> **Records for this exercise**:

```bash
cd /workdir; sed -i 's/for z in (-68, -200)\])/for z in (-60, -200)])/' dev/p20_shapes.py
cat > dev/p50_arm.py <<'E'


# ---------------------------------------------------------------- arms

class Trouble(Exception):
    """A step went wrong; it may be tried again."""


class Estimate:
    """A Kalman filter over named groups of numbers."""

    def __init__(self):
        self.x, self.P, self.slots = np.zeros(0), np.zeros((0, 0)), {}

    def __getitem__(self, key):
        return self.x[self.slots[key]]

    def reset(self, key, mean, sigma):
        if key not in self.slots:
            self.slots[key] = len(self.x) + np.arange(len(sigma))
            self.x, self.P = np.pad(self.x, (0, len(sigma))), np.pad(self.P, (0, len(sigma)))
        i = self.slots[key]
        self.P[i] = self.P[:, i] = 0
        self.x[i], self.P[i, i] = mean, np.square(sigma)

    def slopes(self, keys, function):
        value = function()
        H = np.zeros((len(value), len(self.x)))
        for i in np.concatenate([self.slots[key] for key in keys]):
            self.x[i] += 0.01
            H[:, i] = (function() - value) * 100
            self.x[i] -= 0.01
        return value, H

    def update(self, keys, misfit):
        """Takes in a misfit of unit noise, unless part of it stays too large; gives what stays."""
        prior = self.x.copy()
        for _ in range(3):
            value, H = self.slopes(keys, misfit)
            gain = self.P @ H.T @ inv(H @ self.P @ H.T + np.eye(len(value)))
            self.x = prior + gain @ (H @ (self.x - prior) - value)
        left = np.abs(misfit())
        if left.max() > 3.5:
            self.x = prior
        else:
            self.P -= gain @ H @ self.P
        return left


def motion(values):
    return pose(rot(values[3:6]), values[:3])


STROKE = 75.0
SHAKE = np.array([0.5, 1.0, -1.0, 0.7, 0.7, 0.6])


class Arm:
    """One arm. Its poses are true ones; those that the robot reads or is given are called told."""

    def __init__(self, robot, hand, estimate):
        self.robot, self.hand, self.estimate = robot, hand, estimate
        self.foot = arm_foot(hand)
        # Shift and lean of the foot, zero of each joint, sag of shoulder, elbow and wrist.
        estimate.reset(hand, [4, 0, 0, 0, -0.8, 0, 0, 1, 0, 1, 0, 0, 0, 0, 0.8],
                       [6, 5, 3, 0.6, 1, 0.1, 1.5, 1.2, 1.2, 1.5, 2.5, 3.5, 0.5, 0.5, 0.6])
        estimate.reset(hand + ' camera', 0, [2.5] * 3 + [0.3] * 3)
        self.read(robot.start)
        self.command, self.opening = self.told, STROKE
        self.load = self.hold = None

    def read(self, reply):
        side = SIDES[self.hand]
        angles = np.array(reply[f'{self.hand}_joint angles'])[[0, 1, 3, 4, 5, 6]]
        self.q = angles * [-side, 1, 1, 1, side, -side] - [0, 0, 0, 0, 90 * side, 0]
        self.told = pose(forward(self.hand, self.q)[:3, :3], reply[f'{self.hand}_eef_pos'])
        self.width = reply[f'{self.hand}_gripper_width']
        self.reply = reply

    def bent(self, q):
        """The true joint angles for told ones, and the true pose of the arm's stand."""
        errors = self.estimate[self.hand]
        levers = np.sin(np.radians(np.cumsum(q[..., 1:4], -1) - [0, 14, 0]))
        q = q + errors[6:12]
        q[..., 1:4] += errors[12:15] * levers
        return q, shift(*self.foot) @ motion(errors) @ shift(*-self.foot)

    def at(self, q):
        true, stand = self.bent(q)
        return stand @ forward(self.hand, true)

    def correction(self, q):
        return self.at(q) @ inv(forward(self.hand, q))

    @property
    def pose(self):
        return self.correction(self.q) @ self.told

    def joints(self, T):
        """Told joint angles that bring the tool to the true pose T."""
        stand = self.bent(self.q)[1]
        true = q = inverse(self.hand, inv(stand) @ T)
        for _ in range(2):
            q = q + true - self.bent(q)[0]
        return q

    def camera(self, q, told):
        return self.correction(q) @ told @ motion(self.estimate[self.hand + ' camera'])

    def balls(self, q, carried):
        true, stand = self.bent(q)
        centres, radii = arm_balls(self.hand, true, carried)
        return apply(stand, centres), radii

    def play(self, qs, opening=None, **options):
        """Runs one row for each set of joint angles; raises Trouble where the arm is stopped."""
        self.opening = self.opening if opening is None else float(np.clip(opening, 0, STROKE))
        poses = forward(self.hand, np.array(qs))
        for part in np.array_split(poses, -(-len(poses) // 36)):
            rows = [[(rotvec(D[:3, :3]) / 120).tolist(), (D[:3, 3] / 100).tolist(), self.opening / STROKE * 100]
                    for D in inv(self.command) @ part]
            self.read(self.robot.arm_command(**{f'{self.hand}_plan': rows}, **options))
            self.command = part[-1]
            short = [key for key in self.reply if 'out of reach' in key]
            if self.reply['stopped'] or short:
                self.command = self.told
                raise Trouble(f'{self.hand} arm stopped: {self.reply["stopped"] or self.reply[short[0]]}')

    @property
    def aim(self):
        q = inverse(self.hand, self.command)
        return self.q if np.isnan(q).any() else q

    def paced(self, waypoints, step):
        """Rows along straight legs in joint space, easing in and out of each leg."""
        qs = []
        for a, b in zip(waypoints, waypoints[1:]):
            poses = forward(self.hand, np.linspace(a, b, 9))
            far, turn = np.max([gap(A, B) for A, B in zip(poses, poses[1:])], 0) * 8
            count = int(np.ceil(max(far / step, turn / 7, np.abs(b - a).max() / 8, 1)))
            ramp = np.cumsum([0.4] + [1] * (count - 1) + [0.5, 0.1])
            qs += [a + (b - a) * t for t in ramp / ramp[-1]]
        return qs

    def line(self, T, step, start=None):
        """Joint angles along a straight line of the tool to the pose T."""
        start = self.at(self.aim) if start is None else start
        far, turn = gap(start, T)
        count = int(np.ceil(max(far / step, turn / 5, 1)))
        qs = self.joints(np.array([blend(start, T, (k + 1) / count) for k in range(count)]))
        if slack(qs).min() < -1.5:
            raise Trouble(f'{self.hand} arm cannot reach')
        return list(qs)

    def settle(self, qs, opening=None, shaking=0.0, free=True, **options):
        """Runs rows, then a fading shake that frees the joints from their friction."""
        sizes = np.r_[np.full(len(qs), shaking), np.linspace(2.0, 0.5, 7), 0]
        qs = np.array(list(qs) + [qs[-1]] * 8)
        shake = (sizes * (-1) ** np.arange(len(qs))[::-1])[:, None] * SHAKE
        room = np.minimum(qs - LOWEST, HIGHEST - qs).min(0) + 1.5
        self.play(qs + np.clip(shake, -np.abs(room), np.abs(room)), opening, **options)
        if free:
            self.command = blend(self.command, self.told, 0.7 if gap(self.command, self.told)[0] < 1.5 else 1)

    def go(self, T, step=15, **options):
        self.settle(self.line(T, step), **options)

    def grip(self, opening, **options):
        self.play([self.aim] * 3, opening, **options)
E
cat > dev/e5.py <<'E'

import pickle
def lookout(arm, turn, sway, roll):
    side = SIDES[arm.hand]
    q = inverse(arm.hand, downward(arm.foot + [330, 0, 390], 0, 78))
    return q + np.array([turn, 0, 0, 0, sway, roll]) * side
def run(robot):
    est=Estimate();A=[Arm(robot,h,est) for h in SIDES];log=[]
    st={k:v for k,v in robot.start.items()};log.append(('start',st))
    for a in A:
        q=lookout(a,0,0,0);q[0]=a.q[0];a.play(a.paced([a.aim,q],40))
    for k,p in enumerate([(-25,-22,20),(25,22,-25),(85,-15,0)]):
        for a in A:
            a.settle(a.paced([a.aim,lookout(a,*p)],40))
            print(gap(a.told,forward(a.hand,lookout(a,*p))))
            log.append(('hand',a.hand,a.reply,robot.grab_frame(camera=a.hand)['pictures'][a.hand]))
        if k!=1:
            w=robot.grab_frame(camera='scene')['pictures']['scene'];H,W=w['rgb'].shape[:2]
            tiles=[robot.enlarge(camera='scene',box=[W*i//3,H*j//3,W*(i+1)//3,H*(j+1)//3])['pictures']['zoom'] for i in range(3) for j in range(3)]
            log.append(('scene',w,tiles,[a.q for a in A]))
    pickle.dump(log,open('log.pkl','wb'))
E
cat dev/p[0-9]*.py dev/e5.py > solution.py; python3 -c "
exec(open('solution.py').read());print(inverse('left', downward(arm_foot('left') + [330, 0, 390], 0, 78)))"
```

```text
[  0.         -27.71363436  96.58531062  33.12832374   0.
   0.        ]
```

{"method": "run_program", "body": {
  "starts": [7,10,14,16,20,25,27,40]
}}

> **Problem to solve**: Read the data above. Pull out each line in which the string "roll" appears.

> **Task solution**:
def lookout(arm, turn, sway, roll):
    return q + np.array([turn, 0, 0, 0, sway, roll]) * side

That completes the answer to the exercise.